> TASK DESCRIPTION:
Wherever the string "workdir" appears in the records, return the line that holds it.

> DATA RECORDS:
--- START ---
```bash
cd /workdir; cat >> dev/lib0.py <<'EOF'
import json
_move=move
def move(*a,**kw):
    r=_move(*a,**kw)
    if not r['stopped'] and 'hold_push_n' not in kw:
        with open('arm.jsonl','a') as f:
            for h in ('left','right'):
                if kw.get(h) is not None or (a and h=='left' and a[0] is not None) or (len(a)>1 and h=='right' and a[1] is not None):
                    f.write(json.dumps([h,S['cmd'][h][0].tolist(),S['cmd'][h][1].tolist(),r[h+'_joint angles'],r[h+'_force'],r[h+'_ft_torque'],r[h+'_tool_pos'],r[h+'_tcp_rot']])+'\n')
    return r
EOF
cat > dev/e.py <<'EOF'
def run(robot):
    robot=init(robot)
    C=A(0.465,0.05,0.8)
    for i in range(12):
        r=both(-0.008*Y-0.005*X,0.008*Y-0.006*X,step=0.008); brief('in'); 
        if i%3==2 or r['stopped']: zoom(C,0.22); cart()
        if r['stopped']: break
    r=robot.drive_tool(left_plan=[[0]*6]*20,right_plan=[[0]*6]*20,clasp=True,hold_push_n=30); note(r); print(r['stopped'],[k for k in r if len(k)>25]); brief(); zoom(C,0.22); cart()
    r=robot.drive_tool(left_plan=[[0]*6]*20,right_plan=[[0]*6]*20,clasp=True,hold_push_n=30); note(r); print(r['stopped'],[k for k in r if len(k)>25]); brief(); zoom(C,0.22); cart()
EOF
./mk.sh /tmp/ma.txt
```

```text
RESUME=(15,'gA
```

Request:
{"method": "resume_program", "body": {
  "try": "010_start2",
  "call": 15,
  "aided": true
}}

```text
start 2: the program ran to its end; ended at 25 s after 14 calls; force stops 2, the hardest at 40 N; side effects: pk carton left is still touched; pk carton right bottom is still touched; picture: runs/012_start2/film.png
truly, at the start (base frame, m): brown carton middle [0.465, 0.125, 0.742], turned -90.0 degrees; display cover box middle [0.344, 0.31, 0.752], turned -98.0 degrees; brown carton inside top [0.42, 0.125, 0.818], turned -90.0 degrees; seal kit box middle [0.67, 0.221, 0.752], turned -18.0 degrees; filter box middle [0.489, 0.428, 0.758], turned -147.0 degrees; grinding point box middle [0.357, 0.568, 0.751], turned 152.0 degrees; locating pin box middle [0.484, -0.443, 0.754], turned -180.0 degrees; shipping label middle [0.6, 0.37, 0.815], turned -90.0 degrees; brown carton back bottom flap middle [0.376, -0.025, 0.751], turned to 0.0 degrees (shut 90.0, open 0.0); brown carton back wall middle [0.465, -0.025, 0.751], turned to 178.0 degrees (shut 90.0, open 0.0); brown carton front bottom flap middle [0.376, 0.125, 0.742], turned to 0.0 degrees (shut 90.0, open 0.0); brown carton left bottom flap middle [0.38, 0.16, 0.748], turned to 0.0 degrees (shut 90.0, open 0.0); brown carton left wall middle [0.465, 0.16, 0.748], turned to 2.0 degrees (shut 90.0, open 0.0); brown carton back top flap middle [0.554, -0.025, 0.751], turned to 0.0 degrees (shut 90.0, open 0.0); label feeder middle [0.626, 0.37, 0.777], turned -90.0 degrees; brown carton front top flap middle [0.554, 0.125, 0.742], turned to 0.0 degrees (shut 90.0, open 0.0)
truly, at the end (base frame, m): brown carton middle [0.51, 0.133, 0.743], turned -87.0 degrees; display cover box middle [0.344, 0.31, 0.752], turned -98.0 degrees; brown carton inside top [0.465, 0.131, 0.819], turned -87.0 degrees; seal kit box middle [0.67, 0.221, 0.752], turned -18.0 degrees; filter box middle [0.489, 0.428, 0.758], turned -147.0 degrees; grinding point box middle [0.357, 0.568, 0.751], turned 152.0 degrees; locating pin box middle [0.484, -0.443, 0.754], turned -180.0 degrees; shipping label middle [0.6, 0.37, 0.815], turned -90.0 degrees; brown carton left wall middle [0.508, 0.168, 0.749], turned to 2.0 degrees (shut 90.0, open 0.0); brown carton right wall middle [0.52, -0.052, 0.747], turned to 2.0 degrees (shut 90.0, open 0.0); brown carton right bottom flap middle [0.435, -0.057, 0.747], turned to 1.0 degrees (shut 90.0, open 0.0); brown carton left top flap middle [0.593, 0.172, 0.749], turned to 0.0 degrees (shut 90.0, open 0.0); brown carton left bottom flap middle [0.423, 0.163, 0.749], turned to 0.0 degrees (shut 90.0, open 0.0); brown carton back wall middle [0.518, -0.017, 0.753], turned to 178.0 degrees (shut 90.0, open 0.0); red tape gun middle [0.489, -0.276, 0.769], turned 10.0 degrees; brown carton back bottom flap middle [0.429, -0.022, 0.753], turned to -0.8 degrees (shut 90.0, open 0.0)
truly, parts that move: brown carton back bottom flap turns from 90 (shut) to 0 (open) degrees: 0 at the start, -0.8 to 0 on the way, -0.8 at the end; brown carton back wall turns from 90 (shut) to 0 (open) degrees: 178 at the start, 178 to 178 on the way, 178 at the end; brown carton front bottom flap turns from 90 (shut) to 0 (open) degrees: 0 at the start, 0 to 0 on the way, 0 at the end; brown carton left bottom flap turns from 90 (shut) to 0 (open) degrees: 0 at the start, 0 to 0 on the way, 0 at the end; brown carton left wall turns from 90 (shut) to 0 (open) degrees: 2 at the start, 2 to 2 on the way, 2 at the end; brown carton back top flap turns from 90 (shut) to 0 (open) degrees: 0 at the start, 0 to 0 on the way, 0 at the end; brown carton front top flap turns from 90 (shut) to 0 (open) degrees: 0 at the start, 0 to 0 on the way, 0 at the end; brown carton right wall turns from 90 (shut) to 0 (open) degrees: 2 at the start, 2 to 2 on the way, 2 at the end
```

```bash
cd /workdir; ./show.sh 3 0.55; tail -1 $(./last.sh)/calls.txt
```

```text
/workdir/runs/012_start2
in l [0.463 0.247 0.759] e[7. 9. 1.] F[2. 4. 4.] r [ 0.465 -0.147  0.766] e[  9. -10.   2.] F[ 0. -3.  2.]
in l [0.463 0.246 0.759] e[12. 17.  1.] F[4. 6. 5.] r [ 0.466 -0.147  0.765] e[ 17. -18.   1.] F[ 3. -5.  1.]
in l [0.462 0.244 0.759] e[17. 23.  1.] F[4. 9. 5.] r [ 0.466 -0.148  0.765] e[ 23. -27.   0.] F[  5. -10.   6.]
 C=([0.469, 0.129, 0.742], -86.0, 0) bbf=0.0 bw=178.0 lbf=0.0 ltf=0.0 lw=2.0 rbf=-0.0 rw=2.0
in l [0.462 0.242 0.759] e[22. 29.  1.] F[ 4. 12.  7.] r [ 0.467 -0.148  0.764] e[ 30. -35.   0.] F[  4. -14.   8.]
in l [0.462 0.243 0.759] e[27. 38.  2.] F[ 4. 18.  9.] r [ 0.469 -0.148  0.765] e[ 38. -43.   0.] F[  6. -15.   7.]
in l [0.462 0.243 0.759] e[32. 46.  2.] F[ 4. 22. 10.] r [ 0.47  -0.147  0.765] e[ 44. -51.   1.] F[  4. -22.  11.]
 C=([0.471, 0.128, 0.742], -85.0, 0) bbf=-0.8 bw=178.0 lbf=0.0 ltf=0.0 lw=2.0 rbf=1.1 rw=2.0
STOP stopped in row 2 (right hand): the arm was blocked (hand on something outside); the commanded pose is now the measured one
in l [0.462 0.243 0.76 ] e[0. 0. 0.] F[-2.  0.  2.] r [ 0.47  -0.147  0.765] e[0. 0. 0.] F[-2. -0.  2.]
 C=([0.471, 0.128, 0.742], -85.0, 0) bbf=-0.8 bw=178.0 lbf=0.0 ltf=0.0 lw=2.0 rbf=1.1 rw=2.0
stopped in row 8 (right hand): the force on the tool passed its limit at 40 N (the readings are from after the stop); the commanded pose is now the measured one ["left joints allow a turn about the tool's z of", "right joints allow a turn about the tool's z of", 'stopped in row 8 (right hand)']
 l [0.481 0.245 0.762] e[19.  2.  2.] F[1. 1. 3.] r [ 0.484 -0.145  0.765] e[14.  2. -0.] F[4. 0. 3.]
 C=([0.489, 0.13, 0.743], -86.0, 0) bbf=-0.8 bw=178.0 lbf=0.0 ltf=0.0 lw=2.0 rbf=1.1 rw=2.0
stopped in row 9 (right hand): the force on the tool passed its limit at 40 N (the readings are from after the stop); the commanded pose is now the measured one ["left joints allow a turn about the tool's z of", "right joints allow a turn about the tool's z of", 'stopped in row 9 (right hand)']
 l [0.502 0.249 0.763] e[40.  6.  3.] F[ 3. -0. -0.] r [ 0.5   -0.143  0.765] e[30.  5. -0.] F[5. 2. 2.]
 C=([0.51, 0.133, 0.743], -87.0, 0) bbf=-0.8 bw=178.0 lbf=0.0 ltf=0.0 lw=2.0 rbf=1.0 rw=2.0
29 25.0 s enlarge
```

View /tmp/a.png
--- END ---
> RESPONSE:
cd /workdir; cat >> dev/lib0.py <<'EOF'
cd /workdir; ./show.sh 3 0.55; tail -1 $(./last.sh)/calls.txt
/workdir/runs/012_start2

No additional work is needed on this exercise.